From: Alan Mackenzie
Subject: Re: The poor quality of Emacs's backtraces
Date: Fri, 14 Jul 2023 13:07:00 +0000

Hello, Mattias.

On Fri, Jul 14, 2023 at 14:35:32 +0200, Mattias Engdegård wrote:
> 14 juli 2023 kl. 12.48 skrev Alan Mackenzie <acm@muc.de>:

[ .... ]

> The fault is perhaps closer to (my?) home: the bytecode interpreter
> doesn't add a stack frame for many built-in ops. For example, (cdr 3)
> will signal a `wrong-type-argument` error but `cdr` isn't in the
> backtrace.

We can't afford to add stack frames for things like cdr.  It would make
Emacs _far_ too slow.

> That is something we could and should fix. At least for some ops it
> should be pretty easy, and even a partial remedy would be helpful.
> Alan, thank you for bringing this to my attention!

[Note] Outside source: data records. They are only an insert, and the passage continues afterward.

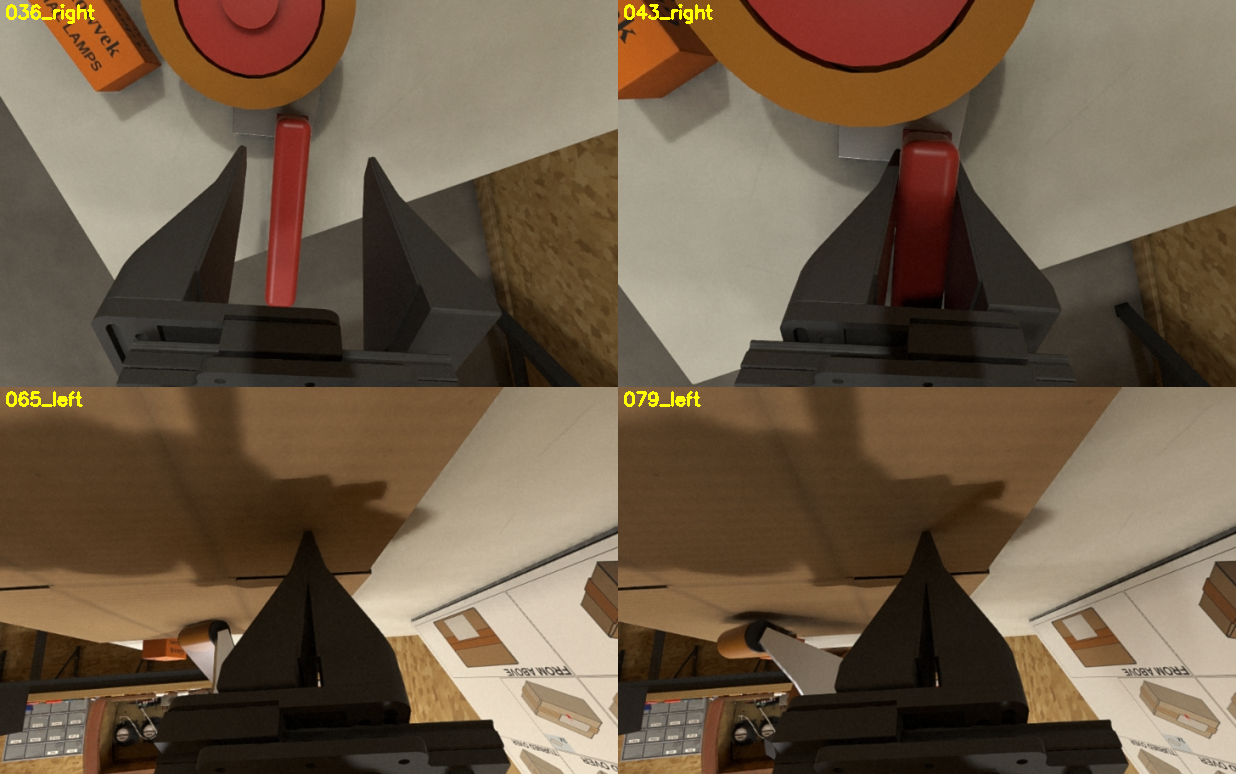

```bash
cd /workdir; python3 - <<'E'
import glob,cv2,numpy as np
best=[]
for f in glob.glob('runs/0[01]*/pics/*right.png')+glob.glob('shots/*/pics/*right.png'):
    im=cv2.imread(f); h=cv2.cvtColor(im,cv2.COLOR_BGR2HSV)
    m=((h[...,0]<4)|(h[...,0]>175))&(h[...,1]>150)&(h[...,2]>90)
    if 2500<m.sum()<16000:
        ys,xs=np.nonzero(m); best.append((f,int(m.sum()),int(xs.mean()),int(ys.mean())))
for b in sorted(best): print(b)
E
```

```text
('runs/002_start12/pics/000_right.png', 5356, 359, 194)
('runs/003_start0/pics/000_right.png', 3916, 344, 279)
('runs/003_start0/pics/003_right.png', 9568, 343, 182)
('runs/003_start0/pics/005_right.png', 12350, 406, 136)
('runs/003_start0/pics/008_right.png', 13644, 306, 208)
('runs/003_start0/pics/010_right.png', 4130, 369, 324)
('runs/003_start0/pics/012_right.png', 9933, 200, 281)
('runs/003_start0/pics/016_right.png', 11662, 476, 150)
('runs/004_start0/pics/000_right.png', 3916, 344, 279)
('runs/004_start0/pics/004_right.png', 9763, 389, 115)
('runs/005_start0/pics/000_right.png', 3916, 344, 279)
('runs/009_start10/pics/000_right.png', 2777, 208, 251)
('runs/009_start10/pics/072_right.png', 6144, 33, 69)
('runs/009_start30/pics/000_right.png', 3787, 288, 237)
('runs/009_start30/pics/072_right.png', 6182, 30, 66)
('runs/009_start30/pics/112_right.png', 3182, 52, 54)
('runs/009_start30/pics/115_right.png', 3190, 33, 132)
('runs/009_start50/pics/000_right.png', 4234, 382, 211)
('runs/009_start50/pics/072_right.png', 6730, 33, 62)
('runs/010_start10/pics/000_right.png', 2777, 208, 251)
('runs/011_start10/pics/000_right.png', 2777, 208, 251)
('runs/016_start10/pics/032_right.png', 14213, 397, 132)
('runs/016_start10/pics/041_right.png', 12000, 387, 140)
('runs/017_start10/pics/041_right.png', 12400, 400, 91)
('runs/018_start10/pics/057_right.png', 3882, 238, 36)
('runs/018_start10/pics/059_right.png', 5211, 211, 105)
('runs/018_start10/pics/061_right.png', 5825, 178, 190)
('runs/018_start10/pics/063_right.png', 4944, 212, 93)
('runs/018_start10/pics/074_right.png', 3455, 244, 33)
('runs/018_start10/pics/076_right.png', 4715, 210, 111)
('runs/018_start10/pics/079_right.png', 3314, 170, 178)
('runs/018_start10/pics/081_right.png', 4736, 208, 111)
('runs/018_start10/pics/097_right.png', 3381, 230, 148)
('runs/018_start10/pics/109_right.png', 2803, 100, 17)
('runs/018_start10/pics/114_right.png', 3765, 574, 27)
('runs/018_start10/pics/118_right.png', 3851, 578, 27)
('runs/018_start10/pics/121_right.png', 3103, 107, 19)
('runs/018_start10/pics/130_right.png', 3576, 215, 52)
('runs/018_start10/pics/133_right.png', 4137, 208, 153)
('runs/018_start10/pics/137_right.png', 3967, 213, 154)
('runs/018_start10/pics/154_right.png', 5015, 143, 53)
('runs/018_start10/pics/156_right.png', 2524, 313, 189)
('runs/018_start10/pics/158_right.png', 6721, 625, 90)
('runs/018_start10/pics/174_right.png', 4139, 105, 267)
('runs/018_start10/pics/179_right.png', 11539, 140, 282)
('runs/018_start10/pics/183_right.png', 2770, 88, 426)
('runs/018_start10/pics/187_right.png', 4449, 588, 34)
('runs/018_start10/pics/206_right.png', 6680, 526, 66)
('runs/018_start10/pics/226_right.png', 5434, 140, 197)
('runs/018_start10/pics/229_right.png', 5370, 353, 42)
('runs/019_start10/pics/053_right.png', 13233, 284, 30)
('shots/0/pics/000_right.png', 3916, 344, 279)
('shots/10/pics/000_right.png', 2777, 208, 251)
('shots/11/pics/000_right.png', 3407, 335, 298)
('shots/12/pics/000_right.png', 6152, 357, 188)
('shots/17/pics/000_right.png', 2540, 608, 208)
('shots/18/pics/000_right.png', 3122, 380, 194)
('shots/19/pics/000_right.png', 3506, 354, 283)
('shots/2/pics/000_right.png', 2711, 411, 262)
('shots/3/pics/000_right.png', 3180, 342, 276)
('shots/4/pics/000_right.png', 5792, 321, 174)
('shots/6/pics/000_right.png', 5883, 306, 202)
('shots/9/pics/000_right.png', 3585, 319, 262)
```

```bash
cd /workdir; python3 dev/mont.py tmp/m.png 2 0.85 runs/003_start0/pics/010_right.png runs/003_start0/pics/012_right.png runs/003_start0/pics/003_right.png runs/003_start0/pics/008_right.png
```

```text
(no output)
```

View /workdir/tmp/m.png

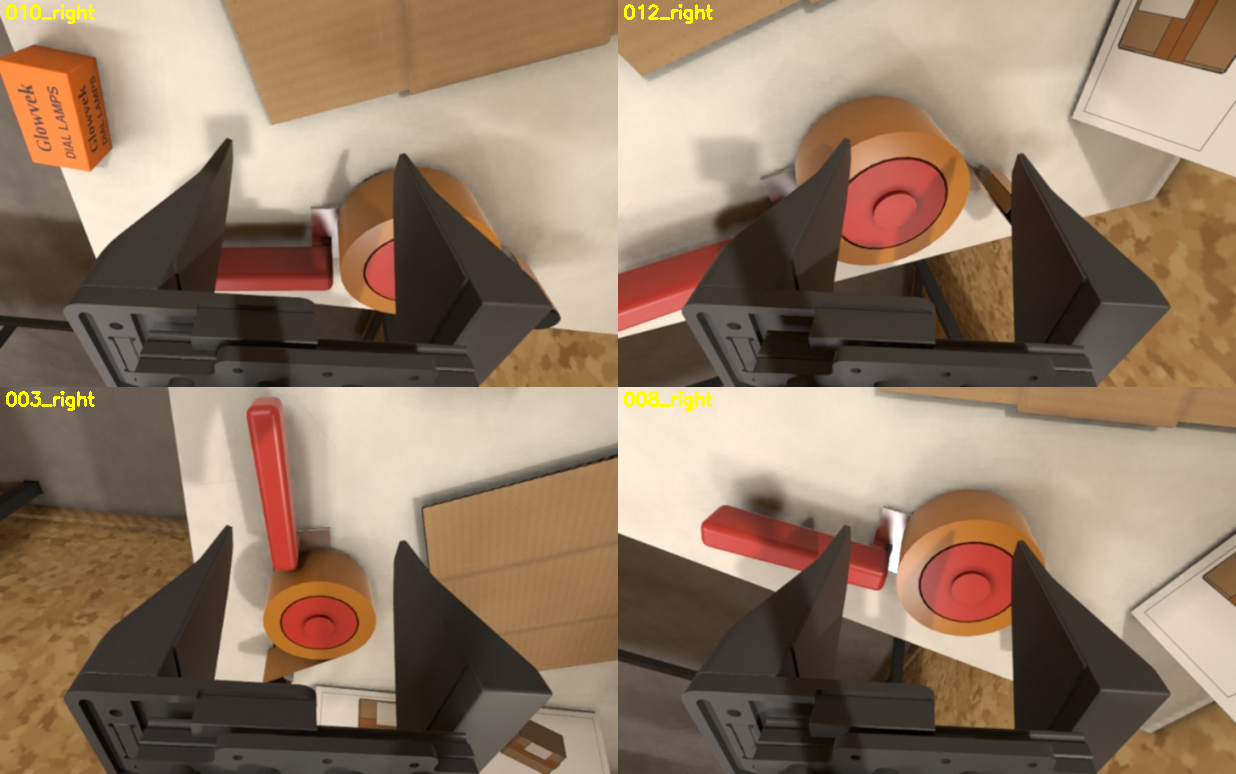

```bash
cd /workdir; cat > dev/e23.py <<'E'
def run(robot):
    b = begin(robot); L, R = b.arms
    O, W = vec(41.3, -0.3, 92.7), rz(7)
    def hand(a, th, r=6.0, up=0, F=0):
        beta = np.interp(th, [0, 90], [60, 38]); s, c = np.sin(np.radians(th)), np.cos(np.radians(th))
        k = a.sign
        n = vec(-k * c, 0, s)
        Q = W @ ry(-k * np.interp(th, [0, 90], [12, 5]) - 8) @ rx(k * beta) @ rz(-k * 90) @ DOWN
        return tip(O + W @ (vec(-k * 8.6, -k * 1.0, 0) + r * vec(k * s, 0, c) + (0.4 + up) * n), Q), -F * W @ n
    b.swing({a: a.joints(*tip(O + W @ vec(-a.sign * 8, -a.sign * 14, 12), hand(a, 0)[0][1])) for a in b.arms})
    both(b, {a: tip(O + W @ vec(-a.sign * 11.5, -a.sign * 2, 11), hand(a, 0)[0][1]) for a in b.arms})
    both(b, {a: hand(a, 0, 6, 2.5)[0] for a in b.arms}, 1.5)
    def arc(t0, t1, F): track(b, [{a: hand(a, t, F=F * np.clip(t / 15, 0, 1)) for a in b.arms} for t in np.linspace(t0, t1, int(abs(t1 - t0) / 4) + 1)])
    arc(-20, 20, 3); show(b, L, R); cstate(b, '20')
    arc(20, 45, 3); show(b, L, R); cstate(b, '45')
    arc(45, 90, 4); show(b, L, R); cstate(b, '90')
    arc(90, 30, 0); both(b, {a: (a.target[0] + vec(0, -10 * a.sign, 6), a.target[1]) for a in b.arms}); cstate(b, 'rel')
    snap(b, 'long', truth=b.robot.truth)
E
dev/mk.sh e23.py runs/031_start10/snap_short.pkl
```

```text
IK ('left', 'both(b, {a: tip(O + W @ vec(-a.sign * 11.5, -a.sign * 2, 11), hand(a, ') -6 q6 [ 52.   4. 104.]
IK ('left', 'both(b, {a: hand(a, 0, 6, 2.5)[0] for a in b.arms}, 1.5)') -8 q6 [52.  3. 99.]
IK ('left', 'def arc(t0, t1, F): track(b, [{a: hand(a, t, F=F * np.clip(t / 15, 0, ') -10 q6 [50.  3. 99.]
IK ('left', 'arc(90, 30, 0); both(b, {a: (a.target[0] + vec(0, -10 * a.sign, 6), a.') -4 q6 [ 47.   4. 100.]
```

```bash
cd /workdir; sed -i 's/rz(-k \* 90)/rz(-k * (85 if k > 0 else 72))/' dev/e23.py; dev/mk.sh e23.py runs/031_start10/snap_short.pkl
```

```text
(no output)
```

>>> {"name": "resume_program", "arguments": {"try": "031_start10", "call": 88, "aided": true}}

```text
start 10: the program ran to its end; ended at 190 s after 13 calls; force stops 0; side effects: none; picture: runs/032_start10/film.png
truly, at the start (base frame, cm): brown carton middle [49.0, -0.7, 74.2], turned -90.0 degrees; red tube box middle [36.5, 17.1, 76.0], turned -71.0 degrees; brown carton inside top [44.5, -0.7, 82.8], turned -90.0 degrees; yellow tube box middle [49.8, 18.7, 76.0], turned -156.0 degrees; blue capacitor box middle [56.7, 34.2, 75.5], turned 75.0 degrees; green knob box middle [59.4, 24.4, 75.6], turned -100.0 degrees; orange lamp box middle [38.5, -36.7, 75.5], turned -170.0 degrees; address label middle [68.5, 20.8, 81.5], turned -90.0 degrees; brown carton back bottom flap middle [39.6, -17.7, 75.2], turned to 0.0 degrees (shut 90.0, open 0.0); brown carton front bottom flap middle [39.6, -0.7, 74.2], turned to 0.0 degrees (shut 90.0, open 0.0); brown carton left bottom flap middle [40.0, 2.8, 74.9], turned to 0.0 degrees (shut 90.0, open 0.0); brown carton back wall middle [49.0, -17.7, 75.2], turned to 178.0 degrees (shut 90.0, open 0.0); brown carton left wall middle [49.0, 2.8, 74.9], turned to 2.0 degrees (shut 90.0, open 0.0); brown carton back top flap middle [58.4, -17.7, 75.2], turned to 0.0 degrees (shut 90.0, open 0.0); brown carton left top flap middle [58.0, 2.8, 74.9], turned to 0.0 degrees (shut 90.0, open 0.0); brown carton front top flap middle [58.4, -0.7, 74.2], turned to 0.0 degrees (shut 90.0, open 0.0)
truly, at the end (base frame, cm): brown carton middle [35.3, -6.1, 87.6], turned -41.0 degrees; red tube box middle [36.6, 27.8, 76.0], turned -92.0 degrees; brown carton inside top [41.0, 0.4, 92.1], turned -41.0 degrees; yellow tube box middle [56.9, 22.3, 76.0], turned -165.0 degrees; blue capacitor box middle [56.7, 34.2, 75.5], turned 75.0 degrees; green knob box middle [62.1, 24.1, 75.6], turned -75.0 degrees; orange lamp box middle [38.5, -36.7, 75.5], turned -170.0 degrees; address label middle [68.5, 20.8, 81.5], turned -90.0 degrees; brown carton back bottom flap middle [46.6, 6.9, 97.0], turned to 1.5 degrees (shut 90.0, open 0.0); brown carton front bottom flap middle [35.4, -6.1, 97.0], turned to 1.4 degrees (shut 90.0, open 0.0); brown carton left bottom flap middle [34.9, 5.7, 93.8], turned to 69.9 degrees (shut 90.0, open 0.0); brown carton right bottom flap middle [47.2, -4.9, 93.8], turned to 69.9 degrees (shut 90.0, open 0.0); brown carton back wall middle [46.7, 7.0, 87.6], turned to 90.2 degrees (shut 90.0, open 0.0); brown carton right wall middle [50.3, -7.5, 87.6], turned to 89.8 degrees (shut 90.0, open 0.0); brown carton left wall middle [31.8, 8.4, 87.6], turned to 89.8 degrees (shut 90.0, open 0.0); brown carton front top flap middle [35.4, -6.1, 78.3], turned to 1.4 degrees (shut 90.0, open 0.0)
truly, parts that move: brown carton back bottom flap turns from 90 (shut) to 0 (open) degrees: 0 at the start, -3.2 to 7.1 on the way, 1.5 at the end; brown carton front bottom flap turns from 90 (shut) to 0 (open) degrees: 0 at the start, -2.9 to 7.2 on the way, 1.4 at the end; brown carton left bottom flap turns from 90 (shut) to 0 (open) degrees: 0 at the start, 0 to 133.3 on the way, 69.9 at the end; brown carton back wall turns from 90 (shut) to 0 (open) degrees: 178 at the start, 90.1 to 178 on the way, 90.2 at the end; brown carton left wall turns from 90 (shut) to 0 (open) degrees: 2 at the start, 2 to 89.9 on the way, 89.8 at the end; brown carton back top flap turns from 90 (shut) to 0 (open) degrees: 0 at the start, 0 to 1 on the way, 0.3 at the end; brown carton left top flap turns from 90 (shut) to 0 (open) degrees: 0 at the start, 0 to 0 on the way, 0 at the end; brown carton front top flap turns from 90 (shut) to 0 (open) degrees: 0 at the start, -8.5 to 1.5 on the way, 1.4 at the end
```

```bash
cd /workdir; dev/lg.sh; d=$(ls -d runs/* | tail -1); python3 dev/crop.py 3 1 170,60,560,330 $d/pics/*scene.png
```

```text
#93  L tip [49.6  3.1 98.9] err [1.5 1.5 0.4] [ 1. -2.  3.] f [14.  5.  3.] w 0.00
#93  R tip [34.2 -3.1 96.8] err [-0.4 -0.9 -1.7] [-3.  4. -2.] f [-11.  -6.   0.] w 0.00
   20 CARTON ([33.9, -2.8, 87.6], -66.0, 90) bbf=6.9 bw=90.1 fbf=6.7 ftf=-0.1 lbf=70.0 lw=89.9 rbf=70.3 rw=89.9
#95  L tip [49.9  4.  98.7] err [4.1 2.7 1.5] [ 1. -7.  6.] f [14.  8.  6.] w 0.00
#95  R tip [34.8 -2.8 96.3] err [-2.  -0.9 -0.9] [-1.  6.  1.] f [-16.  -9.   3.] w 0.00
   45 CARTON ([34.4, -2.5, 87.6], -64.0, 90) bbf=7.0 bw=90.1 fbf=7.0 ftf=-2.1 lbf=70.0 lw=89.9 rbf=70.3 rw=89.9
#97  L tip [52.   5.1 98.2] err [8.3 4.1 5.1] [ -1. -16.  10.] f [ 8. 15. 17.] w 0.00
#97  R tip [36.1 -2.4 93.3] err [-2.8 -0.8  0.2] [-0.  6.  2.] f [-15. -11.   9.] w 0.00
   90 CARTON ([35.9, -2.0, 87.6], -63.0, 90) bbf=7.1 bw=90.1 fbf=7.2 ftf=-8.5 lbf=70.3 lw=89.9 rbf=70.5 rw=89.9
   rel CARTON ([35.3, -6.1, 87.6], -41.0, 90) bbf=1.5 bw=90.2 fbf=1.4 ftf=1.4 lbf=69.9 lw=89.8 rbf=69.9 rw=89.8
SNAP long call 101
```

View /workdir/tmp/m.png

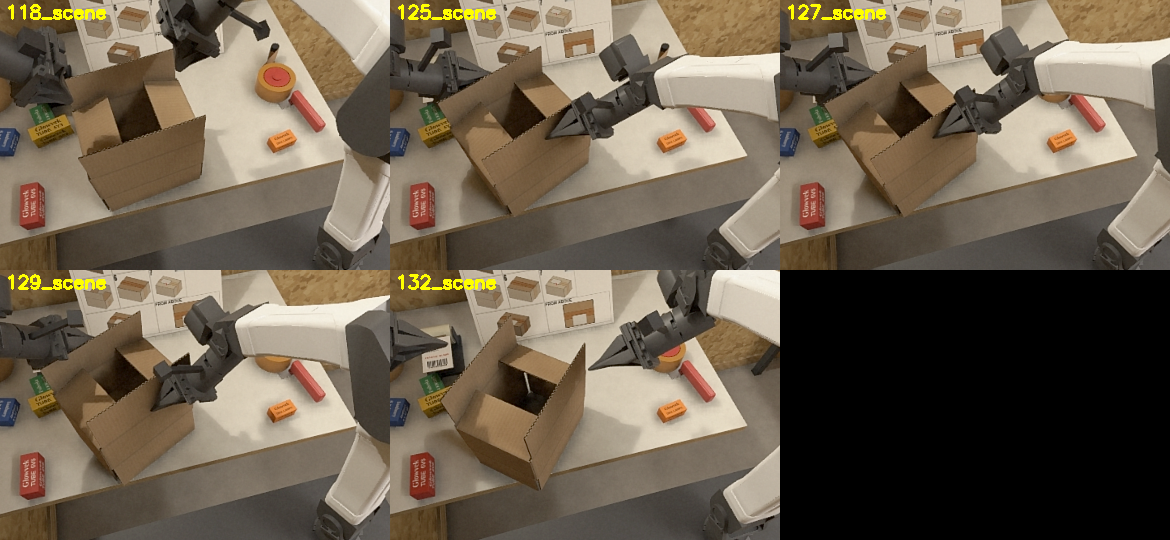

My idea for fixing this problem would be to add an extra parameter to
the CHECK_LIST (C) macro, the (symbol of) the primitive which is using
cdr.  This would be output in the backtrace error message.

There are only 1,728 occurrences of CHECK_* in the Emacs C sources.
Much of the amendment could be automated.

> > My enhancement is to store the @dfn{defining symbol} of anonymous
> > functions inside the function, whether an interpreted function, or
> > either type of compiled function.  This symbol is the defun/defmacro
> > etc. within which the lambda is defined.

> Well, no, this isn't necessarily an improvement. If anything our
> function objects are too fat; making them more so isn't what we need.

Why?  Yesterday evening, the identity of {comp-spill-lap-function} was
very helpful in locating the buggy source.

Do you have any alternative mechanism in mind for identifying anonymous
functions in backtraces?  After all, there is nothing particularly wrong
with the fatness of our function objects, provided it is not taken to
extremes - RAM is cheap and plentiful.

Alan Mackenzie (Nuremberg, Germany).